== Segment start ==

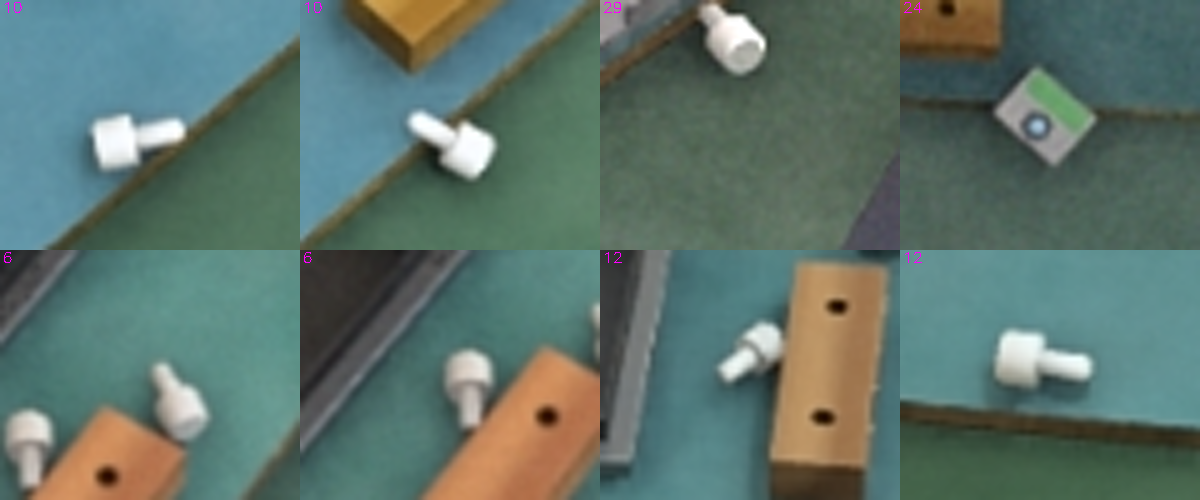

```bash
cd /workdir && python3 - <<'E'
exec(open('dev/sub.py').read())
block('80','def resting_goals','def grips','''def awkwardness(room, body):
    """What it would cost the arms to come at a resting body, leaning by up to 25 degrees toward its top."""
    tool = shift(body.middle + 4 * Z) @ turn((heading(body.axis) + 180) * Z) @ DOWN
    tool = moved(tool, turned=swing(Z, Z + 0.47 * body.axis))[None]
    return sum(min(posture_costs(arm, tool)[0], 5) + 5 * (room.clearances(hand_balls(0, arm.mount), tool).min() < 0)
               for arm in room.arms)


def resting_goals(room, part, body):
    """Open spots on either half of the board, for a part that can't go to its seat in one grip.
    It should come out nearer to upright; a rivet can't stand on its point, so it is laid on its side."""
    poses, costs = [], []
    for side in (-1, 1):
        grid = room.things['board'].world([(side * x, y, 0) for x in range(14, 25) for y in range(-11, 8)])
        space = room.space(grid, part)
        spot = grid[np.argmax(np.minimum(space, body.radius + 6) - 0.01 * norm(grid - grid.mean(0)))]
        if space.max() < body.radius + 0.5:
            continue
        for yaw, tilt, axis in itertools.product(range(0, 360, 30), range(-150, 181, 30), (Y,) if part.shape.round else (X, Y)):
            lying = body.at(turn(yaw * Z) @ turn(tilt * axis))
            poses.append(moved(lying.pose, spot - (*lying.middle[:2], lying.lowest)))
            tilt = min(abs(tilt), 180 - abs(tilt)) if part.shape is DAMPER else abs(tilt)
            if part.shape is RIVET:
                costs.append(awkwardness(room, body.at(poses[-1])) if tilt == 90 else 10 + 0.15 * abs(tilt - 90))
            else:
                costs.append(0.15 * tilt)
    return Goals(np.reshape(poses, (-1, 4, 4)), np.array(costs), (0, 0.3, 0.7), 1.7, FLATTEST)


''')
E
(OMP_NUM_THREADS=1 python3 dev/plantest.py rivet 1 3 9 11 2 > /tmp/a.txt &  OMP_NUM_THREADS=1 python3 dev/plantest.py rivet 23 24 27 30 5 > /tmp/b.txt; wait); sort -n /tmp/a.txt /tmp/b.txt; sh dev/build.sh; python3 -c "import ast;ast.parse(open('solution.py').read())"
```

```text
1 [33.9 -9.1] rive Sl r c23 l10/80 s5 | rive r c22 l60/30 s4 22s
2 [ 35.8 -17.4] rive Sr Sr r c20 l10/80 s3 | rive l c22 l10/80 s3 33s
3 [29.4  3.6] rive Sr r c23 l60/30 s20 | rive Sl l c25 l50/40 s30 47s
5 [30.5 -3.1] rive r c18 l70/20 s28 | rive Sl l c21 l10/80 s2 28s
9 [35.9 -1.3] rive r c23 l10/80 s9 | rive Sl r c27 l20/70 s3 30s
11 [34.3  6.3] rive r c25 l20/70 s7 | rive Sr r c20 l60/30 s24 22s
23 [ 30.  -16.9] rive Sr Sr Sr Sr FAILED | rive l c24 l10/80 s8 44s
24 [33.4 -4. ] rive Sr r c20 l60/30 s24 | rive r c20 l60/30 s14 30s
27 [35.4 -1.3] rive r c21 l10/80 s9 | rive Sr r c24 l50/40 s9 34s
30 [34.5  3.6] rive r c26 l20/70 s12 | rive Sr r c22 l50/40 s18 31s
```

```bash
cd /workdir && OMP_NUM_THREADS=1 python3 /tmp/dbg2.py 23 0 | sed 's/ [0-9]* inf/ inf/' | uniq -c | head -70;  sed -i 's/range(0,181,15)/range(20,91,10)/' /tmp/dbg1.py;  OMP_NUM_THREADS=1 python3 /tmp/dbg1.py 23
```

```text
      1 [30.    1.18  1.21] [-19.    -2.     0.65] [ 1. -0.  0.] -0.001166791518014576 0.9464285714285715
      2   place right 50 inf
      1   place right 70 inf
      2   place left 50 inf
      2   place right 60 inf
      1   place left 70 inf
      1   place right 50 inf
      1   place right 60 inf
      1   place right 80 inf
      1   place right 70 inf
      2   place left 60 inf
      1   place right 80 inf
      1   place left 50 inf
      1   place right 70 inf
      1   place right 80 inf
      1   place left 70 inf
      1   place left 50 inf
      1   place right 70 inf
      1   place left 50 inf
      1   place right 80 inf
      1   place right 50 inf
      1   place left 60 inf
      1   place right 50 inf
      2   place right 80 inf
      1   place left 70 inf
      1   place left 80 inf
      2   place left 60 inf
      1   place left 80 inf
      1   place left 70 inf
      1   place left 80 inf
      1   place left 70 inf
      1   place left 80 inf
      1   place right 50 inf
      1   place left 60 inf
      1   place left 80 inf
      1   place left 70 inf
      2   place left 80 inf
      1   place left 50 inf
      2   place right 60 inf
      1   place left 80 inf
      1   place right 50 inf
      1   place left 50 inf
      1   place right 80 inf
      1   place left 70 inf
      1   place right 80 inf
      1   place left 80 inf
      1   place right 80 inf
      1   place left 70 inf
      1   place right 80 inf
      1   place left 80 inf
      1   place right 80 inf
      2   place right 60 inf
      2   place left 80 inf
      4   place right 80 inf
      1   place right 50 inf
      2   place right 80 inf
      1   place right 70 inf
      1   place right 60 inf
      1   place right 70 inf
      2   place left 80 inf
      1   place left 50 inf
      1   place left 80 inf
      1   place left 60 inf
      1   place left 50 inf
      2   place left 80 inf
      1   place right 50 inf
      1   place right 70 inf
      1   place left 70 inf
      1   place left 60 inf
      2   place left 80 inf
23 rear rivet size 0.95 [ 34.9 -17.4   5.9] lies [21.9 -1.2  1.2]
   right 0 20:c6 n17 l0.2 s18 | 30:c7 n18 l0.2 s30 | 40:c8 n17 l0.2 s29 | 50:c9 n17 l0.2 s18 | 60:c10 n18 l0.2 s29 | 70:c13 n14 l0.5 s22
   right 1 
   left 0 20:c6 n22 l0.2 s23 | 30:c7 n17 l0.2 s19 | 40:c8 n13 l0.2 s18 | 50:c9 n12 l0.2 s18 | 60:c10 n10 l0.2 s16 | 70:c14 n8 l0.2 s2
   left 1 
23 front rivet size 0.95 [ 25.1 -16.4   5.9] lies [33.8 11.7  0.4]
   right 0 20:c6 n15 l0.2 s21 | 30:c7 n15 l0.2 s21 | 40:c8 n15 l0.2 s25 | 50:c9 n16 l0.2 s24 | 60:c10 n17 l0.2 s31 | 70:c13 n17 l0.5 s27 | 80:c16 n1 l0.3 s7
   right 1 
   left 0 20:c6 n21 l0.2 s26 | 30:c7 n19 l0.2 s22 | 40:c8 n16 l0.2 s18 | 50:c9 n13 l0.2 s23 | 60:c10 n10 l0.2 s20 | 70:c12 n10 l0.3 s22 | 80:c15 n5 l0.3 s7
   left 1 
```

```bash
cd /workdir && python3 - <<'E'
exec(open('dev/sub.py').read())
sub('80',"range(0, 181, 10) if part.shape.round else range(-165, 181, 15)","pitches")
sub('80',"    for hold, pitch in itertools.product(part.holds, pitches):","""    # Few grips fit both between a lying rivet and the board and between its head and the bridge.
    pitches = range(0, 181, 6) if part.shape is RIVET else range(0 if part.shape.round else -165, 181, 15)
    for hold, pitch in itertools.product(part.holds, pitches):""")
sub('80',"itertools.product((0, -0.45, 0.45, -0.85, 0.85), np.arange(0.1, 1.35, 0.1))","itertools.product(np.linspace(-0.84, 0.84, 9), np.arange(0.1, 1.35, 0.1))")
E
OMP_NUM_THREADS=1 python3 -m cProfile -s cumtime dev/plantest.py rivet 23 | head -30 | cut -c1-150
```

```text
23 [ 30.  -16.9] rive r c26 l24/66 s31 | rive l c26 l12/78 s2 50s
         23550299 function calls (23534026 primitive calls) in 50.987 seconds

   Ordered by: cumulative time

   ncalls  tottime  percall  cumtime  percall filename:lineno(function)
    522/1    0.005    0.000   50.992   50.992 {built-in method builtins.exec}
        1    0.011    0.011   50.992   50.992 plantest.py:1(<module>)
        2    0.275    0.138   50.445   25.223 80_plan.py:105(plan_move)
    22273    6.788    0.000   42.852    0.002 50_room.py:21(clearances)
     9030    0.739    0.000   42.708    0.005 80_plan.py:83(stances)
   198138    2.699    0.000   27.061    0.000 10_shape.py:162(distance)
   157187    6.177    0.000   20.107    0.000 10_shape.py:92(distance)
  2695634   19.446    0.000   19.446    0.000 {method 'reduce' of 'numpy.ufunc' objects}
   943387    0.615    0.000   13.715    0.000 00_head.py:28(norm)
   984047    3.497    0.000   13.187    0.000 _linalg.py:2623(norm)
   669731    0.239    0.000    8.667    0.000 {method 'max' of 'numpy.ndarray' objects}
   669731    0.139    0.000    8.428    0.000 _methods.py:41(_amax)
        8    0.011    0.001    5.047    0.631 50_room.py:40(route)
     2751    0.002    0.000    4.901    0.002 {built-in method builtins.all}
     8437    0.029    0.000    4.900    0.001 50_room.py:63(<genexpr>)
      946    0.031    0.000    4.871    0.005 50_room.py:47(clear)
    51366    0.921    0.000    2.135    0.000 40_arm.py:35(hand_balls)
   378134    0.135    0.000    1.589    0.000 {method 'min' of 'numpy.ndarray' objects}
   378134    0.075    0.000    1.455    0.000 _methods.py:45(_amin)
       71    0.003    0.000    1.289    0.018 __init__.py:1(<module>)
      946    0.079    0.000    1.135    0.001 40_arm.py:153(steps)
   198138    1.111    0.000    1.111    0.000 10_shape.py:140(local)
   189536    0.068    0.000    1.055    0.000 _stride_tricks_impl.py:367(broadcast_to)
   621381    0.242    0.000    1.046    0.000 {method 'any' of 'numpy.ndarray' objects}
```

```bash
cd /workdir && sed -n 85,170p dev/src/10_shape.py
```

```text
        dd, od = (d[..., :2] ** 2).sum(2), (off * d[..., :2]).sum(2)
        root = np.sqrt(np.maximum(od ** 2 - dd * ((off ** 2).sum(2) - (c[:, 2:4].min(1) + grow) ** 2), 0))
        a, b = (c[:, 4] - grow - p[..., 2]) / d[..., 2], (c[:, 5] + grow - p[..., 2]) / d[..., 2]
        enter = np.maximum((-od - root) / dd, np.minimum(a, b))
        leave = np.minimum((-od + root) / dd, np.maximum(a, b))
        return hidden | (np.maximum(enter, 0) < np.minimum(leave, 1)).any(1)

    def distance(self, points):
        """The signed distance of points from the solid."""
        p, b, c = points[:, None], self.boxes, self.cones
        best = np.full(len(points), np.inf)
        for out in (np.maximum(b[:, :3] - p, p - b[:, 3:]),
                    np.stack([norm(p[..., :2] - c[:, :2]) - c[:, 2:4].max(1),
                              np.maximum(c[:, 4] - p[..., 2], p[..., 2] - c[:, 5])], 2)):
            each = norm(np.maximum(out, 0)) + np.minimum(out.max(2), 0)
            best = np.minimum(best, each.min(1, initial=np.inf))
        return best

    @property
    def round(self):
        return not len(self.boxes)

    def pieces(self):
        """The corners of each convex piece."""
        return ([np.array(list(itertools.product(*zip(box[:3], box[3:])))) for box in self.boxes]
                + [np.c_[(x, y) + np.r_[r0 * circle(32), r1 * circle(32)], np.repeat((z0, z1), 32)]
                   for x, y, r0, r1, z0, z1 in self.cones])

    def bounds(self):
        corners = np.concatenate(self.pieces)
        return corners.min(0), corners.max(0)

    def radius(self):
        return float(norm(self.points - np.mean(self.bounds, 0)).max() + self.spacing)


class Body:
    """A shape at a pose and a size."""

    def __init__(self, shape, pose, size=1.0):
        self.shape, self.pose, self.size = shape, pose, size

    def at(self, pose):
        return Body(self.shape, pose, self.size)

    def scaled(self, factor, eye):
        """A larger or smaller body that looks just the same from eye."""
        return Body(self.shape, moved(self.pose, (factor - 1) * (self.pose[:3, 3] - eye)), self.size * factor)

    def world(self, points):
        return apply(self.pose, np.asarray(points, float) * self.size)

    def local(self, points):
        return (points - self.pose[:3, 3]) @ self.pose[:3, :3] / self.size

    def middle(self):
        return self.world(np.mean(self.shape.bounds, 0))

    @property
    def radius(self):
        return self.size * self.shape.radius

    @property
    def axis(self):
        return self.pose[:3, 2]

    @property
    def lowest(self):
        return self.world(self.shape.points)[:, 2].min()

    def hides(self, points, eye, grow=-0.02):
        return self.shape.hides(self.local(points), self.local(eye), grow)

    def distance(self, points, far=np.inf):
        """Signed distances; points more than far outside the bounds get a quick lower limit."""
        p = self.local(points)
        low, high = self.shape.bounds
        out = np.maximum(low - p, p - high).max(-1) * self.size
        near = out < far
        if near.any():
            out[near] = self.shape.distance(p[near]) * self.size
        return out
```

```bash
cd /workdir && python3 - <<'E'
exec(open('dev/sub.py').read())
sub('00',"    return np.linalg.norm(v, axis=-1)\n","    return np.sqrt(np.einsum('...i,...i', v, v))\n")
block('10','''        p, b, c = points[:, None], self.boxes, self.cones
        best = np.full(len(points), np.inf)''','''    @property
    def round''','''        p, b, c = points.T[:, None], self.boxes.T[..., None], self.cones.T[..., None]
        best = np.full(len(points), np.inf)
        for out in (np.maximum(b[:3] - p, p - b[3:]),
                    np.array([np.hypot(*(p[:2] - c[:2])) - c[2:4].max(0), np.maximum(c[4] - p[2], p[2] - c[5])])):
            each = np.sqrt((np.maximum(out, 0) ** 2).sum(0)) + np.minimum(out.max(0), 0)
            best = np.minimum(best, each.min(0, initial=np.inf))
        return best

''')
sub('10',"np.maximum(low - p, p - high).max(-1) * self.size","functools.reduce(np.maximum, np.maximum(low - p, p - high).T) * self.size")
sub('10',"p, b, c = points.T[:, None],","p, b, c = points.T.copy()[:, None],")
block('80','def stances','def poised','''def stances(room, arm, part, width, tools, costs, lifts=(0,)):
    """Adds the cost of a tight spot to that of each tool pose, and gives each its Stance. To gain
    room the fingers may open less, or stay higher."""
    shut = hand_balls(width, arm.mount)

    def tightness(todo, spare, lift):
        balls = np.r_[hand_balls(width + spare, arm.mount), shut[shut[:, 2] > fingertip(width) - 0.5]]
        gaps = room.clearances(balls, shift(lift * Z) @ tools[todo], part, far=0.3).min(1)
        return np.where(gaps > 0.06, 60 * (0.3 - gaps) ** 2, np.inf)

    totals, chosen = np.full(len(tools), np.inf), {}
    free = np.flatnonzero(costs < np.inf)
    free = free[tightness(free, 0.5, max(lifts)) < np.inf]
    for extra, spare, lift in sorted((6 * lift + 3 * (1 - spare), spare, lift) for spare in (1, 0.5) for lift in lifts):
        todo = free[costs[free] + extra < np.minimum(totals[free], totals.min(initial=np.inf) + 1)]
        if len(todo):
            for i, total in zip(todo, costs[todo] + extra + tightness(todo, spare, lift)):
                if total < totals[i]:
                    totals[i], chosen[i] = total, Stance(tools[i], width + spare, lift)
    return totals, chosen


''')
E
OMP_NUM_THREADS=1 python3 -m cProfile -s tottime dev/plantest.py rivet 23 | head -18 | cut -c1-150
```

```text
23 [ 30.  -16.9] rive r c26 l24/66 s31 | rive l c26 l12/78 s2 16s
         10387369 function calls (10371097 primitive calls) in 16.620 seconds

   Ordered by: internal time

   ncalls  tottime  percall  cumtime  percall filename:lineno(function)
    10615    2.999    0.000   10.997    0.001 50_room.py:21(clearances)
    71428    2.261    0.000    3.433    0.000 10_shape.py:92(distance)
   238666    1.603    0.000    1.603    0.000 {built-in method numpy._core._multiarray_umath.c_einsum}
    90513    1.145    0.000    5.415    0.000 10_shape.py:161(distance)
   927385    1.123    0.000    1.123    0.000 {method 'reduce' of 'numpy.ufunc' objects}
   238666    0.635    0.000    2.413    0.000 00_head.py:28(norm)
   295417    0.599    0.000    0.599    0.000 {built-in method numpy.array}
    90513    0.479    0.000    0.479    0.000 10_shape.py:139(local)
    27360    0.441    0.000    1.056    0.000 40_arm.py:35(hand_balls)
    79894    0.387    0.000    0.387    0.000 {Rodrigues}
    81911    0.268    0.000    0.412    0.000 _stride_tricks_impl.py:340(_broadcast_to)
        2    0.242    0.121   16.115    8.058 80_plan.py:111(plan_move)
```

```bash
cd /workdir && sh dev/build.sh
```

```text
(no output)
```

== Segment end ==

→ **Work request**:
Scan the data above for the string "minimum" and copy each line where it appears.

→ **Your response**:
        spot = grid[np.argmax(np.minimum(space, body.radius + 6) - 0.01 * norm(grid - grid.mean(0)))]
        enter = np.maximum((-od - root) / dd, np.minimum(a, b))
        leave = np.minimum((-od + root) / dd, np.maximum(a, b))
        return hidden | (np.maximum(enter, 0) < np.minimum(leave, 1)).any(1)
            each = norm(np.maximum(out, 0)) + np.minimum(out.max(2), 0)
            best = np.minimum(best, each.min(1, initial=np.inf))
            each = np.sqrt((np.maximum(out, 0) ** 2).sum(0)) + np.minimum(out.max(0), 0)
            best = np.minimum(best, each.min(0, initial=np.inf))
        todo = free[costs[free] + extra < np.minimum(totals[free], totals.min(initial=np.inf) + 1)]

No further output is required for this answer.